Orphan est, par nécessité, un album cérébral et un album pour les aficionados des extrêmes de la musique lourde. Je ne peux pas imaginer ce qu’un non-initié au black ou au death metal ferait de cet album, ni même ceux qui ont un simple livret des ancêtres du genre. Plague Organ peut atteindre une qualité intemporelle avec l’album, mais il ressemble aussi à la quintessence d’un projet musical du 21e siècle.

Les percussions de Rene sont au cœur de cet album profondément curieux et particulier. Tout au long des quarante minutes que dure l’album, le rythme du souffle reste une constante imperméable et implacable. Orphan crée ainsi un effet hypnotique, quelque part entre un high naturel et le début d’un mal de tête. Des percussions supplémentaires et un ensemble de basses, de synthés et de bruits de bourdonnement provoquent une hallucination auditive unique. Ces divergences ne finissent jamais, elles n’atteignent jamais le zénith du pic ou un nadir impie, elles ne créent jamais une brève structure à laquelle se raccrocher pendant la tornade sonore – et c’est là que réside le cœur et la tension d’Orphan.
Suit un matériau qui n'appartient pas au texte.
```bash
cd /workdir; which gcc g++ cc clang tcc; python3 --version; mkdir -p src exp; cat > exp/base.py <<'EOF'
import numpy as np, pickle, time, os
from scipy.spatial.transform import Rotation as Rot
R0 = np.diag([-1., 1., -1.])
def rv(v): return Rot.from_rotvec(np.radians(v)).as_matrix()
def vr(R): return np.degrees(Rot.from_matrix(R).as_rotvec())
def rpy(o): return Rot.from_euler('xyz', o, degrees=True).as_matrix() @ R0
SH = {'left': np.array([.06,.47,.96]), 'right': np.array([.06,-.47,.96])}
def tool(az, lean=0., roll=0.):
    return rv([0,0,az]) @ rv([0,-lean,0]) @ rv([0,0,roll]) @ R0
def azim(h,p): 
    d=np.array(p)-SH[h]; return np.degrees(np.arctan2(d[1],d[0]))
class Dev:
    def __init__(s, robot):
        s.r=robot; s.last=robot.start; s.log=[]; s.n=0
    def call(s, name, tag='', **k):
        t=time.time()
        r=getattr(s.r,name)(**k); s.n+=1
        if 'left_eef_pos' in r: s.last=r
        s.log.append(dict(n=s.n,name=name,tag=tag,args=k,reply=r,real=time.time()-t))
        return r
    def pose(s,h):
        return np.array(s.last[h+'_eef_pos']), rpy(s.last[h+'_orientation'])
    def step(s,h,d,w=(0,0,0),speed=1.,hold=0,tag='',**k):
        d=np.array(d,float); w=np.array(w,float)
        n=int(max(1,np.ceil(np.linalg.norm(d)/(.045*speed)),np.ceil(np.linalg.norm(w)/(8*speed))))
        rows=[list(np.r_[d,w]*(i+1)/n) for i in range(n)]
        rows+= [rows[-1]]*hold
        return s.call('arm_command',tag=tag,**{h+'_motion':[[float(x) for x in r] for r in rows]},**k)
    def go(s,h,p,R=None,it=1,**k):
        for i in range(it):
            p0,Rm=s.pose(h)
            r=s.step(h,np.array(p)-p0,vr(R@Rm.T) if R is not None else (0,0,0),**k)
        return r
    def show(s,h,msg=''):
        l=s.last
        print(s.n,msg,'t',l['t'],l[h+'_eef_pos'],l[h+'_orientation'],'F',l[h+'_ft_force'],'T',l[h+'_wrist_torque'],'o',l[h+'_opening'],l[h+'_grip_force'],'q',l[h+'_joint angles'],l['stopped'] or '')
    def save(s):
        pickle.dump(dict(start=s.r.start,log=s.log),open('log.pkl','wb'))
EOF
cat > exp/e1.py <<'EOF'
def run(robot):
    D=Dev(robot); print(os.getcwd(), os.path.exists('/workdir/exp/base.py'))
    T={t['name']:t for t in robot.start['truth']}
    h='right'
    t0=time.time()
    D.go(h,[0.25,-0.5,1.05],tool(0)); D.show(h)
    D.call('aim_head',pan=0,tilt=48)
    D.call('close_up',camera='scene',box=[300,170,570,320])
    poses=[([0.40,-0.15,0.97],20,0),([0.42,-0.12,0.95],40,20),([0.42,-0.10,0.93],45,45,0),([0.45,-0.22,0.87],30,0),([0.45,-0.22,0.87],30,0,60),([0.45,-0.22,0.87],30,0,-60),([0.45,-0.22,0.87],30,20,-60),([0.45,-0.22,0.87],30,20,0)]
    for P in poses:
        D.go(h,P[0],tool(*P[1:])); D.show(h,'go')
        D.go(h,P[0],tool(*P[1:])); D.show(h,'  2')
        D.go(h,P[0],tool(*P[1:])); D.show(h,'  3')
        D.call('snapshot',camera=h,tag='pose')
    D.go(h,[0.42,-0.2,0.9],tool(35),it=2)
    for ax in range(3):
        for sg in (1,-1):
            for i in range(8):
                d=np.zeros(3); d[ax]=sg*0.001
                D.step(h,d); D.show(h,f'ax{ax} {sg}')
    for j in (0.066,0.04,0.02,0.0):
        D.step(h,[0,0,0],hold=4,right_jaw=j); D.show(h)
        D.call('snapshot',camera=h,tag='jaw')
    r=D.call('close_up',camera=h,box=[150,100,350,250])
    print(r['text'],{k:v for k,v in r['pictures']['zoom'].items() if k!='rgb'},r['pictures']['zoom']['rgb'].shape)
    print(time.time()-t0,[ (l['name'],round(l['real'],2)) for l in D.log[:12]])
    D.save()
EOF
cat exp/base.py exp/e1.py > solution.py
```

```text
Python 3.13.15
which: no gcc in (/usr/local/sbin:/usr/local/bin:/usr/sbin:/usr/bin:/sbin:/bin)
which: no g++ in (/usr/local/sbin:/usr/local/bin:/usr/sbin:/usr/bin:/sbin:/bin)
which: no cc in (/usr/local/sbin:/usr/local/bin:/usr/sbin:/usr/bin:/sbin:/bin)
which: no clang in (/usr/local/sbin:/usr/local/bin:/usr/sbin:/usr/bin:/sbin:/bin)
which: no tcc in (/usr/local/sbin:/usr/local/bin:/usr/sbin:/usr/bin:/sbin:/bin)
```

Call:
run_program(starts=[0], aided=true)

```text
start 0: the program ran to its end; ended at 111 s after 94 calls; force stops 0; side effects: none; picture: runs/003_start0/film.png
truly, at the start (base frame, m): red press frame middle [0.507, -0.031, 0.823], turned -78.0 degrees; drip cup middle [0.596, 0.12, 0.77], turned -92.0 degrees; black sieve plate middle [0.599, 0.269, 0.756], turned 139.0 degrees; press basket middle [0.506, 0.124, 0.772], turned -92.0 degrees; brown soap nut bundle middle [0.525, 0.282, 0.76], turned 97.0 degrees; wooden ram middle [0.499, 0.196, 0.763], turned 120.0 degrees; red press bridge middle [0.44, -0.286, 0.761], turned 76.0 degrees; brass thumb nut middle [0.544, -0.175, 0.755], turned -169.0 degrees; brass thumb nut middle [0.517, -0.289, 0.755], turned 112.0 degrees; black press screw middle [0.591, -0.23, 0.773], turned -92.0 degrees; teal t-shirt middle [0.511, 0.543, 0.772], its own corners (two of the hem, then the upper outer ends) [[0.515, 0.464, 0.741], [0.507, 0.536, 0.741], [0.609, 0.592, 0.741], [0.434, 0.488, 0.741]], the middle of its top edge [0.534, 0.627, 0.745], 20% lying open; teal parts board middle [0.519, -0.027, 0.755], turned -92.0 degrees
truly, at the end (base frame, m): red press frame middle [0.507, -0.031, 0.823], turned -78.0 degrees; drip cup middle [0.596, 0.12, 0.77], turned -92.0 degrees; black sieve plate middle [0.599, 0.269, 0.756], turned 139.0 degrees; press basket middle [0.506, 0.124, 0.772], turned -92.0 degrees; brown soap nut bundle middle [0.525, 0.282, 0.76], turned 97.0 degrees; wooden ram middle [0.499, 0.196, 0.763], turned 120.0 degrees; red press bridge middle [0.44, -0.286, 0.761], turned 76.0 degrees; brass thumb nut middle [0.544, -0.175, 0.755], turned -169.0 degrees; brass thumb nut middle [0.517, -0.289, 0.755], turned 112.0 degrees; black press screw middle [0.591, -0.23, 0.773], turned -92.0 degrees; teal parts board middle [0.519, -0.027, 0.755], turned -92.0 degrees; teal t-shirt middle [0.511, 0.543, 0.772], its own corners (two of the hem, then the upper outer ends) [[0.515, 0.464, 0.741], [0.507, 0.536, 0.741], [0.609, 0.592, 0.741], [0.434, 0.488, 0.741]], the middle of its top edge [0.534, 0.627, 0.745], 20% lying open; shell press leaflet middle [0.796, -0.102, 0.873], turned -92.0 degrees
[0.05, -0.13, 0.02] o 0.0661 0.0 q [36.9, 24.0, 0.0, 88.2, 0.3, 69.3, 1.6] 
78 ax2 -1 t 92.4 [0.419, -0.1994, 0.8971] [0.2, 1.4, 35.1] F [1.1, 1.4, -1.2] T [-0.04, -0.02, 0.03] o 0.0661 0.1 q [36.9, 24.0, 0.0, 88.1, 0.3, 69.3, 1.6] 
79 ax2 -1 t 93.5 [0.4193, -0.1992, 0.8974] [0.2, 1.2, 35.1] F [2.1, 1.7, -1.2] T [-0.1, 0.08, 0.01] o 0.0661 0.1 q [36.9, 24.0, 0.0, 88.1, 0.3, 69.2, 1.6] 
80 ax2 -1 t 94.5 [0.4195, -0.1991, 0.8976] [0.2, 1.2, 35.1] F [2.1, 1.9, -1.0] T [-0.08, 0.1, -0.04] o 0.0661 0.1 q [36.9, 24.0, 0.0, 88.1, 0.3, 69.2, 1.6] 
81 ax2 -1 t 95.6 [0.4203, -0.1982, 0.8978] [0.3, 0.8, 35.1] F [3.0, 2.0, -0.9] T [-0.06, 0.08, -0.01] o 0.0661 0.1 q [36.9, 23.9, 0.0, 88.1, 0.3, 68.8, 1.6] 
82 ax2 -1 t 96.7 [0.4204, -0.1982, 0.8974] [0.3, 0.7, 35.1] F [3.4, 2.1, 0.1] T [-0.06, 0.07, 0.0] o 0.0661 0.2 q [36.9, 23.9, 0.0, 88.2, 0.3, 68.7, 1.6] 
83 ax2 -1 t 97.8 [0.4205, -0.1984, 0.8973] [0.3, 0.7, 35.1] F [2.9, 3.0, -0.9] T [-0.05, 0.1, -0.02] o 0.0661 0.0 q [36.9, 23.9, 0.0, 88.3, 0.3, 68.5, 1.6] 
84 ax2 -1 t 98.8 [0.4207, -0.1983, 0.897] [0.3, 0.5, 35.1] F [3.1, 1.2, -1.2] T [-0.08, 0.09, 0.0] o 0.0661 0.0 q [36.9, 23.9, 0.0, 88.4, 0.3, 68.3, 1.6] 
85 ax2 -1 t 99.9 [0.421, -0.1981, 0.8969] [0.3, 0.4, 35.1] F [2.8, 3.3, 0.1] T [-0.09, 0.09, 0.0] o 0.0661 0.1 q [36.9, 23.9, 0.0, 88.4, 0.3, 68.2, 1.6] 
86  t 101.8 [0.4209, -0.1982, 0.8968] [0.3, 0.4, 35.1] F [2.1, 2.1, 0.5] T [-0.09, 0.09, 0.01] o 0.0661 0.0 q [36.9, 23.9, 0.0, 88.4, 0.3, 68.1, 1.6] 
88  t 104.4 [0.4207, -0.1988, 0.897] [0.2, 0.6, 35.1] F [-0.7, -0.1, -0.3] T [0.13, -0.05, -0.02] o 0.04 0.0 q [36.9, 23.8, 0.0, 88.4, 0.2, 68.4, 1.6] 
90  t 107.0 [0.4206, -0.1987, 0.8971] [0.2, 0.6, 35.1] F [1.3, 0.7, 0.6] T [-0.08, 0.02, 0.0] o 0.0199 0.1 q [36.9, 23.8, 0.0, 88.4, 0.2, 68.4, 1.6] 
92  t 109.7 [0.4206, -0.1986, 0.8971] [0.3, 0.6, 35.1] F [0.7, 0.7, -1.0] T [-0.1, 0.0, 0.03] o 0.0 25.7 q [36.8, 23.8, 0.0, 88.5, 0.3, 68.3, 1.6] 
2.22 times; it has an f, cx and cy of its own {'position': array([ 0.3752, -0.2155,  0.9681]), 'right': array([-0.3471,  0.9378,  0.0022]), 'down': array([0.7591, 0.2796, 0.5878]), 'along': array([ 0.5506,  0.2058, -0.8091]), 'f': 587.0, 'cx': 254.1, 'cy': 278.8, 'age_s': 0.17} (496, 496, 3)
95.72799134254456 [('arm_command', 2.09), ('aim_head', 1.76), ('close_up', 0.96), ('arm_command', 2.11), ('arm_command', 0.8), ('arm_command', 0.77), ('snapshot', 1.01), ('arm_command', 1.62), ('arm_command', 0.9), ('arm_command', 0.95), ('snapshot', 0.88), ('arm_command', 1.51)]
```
Ce long-métrage est fractal, toujours ramifié et dans sa forme de semi-finalité et d’état quasi inachevé, ce déséquilibre apporte paradoxalement à l’auditeur l’élément central de l’album. La voix influencée par le death-metal est peut-être un autre talisman, une autre garantie qui donne à l’auditeur – témoin ? – Plague Organ la force d’endurer les ravages de son temps de fonctionnement.

Orphan est un triomphe du métal extrême marginal, de l’improvisation libre et du pouvoir que l’on peut exercer lorsqu’on est libre, sans points de référence et en abandonnant les instruments traditionnels (c’est-à-dire la guitare) du genre que vous continuez à habiter. Totalement gauchiste, avant-gardiste et sans aucune apologie artistique, Plague Organ a livré l’une des sorties les plus inquiétantes et intrigantes, peu orthodoxes et innovantes de 2020. Trop peu conventionnel pour la plupart, mais ceux qui sont prêts à se soumettre et à se plonger dans les eaux les plus sombres de l’arrière-pays sans frontières de l’extrême métal trouvera beaucoup à admirer ici.